Johnny Venerable Avatar
March 8, 2022

With the NFL’s new league year just one week away (and a preamble of a legal tampering period two days prior) all 32 teams are finalizing their plans for free agency.

It began this past Monday with several teams opting to franchise tag cornerstone players such as Bengals safety Jessie Bates and Chiefs left tackle Orlando Brown. In addition, teams are also making it a priority to trim their rosters in an attempt to refine their salary cap. It was reported and later confirmed that the 2022 cap will be just north of $208 million, which is a nearly $20 million increase from last season.

Amidst the league chatter, and seemingly for the first time this offseason, the Arizona Cardinals are relatively quiet. There is no logical candidate for the franchise tag, and general manager Steve Keim appears to be slow-playing several of his eventual cap casualties. At the writing of this article, the Cardinals currently sit just over $2,000 above the cap which isn’t even enough to convince this lowly beat writer to suit up for the squad.

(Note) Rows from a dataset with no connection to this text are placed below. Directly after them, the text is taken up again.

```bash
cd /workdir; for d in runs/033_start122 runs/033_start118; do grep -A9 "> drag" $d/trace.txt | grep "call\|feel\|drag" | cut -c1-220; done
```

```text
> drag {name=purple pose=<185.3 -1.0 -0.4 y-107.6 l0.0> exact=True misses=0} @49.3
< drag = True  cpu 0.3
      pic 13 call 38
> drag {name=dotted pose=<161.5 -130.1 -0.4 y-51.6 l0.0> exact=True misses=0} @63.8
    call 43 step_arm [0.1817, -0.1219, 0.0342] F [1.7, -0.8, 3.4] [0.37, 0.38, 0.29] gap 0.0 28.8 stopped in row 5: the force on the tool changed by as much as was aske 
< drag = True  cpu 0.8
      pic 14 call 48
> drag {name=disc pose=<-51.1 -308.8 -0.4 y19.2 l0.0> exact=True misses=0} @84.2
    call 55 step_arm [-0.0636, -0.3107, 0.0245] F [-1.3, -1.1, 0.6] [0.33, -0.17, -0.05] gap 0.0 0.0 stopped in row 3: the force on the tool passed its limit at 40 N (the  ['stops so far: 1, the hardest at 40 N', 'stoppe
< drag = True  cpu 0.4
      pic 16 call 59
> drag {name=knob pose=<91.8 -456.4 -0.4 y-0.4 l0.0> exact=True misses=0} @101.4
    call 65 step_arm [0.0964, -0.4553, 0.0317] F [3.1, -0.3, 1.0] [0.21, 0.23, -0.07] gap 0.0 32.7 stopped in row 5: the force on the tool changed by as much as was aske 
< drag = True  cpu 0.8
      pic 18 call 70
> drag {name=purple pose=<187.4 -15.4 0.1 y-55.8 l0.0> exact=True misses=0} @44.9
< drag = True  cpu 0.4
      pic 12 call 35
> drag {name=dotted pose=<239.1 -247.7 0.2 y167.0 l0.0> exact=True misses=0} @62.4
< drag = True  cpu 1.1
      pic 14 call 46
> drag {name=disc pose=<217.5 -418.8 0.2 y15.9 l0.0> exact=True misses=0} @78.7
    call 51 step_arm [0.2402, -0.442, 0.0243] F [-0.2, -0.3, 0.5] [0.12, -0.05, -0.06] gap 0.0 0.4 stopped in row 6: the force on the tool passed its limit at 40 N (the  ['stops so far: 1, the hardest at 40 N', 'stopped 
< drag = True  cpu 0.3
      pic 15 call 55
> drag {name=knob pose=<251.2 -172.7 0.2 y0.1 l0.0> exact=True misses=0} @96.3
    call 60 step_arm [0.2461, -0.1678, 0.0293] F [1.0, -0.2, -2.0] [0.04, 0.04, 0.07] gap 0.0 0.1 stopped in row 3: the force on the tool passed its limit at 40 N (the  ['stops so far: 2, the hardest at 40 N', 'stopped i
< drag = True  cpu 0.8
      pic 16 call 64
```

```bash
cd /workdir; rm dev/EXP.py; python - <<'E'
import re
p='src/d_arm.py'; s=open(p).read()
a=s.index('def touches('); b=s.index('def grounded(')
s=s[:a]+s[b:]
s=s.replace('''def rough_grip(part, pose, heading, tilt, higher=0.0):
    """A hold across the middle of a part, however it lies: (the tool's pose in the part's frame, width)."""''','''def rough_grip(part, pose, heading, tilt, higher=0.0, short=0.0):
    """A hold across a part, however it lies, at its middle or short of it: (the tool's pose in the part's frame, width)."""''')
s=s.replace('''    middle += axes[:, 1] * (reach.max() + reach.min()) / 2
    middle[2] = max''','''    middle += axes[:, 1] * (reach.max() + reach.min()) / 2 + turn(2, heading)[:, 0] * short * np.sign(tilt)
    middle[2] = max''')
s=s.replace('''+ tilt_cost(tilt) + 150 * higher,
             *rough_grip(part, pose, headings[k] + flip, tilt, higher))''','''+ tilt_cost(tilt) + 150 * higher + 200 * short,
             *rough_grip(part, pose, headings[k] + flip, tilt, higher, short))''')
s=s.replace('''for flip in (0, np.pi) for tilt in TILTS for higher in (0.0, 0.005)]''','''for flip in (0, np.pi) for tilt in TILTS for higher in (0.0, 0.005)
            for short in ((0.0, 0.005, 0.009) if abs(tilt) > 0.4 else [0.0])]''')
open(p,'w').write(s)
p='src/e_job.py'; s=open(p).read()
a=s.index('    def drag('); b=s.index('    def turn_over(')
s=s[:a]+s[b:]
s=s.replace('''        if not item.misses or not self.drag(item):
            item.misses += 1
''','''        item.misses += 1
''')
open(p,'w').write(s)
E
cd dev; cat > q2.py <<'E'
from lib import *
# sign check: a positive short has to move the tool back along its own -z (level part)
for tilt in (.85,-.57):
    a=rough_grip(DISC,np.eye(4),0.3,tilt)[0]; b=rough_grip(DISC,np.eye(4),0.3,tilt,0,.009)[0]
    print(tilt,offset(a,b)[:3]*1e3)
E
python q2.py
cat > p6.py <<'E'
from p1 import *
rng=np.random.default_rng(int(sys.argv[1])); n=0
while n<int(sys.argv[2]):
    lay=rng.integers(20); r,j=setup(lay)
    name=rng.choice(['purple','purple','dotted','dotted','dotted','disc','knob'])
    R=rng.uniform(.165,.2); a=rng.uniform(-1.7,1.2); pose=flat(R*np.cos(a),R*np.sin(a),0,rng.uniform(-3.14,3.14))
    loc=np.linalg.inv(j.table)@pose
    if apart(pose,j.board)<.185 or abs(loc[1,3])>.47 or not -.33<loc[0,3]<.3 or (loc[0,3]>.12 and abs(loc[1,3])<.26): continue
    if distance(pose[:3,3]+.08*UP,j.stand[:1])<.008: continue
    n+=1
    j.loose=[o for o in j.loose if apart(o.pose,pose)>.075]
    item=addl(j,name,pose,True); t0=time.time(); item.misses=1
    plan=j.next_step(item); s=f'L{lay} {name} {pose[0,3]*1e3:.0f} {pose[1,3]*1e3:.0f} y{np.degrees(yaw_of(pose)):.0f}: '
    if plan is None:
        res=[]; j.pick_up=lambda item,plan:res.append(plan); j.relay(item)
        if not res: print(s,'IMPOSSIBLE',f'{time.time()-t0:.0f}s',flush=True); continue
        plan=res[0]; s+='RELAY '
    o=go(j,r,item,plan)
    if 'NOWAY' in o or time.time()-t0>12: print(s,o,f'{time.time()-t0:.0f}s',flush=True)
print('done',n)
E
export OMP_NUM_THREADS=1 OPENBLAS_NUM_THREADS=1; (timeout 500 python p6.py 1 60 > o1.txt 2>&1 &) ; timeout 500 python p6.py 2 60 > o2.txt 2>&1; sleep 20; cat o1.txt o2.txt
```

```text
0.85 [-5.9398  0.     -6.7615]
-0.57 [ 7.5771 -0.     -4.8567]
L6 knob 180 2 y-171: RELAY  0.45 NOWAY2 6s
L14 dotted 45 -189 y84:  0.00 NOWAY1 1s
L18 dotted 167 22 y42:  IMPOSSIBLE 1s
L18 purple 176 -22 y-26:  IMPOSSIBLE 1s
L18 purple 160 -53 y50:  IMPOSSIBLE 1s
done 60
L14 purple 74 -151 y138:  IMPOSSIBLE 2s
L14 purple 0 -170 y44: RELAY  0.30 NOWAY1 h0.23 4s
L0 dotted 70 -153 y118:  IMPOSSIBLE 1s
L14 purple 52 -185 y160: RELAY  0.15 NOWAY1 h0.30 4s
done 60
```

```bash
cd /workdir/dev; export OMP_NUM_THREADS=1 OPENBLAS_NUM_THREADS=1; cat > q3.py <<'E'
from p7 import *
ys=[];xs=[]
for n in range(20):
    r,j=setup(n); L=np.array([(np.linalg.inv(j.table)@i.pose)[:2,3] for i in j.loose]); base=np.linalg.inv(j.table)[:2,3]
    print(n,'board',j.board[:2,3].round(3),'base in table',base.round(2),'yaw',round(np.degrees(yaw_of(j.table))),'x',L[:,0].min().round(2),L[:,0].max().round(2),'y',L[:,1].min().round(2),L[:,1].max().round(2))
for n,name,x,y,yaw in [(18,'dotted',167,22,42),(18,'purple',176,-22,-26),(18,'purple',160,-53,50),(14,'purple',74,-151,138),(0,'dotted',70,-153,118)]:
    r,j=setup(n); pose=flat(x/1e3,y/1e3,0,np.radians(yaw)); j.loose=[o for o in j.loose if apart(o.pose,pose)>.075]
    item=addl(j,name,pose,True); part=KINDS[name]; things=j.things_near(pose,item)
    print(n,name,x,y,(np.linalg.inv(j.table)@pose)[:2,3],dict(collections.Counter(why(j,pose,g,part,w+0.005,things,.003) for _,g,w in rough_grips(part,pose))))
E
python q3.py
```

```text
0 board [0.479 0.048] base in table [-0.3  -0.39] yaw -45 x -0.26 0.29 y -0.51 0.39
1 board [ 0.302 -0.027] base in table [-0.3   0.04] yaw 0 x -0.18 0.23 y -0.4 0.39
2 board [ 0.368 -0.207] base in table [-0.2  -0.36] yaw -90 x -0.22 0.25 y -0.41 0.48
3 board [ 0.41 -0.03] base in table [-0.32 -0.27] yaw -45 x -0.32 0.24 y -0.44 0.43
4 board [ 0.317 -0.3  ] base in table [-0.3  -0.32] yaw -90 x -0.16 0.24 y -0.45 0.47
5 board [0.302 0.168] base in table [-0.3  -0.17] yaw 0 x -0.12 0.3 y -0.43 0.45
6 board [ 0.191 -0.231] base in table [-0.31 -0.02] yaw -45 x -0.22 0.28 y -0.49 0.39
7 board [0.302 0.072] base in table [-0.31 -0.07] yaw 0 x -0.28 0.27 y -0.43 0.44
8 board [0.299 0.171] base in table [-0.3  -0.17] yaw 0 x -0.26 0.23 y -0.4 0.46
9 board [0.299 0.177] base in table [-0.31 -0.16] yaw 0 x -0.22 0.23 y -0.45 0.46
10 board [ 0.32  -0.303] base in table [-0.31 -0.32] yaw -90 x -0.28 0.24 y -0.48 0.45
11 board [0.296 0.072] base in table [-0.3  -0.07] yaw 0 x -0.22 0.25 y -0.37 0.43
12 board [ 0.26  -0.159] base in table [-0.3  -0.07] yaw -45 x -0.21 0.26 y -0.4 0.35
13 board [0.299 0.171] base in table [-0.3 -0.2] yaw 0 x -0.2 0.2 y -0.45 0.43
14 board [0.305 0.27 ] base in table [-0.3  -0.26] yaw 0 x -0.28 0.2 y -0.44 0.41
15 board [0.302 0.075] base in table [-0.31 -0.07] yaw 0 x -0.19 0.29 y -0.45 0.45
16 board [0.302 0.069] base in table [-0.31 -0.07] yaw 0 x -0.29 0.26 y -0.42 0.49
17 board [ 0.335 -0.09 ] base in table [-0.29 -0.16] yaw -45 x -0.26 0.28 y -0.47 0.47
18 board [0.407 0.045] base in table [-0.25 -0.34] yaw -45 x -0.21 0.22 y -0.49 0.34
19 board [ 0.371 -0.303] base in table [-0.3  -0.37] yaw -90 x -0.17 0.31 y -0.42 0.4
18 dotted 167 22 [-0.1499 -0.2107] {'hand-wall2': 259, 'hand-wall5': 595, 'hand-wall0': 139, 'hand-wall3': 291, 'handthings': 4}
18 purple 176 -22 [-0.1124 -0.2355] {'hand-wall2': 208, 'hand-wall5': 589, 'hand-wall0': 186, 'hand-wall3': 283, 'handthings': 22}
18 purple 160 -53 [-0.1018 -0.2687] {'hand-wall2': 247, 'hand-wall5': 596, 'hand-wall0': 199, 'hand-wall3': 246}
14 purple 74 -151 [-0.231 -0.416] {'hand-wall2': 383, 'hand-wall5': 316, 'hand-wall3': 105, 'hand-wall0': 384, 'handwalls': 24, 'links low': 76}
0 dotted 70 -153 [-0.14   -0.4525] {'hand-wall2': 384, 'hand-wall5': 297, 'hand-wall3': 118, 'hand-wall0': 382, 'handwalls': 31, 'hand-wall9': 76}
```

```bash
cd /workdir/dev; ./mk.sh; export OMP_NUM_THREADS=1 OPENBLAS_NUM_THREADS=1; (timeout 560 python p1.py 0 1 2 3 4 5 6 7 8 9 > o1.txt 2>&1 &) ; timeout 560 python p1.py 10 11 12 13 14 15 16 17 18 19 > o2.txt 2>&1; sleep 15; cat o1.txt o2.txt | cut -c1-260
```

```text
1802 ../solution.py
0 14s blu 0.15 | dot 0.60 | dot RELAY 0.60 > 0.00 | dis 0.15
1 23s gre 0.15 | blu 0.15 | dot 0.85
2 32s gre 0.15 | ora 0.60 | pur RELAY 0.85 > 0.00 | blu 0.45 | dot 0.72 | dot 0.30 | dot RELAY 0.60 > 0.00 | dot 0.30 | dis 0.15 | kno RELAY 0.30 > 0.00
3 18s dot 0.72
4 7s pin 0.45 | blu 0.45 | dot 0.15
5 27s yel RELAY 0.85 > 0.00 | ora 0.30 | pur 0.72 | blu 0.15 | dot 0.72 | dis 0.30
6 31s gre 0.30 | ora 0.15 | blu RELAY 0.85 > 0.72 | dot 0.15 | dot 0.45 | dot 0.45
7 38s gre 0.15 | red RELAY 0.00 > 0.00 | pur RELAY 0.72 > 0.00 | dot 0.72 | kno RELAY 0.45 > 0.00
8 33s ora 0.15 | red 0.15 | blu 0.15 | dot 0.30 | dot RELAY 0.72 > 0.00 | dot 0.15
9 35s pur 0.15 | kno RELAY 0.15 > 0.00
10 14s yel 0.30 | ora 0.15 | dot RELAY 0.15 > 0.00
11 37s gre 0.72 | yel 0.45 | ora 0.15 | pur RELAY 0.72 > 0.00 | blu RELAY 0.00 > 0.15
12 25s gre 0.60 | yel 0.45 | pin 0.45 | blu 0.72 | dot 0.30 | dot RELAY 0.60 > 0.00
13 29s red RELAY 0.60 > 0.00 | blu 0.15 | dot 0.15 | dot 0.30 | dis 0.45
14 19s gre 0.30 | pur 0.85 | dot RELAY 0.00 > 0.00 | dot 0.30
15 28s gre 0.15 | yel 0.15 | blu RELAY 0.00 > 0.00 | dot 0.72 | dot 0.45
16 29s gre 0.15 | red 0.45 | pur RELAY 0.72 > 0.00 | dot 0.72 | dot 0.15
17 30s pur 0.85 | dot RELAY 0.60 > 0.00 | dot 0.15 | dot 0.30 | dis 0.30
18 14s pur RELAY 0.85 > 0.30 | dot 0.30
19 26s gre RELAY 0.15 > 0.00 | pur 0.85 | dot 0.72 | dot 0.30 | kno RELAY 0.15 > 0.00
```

Even with the out-of-left-field extensions for both Keim and coach Kliff Kingsbury, the Cardinals still have plenty of work to do in the coming days ahead of NFL free agency.

Designate Jordan Phillips, Devon Kennard as post-June 1 releases

The Cardinals need some breathing room if they are going to upgrade their roster beginning next week. That starts with the designated release of two of Keim’s biggest free-agent whiffs: defensive tackle Jordan Phillips and outside linebacker Devon Kennard. Both signed in the offseason of 2020, but neither defensive splurge has shown nearly enough during their tenure in the desert.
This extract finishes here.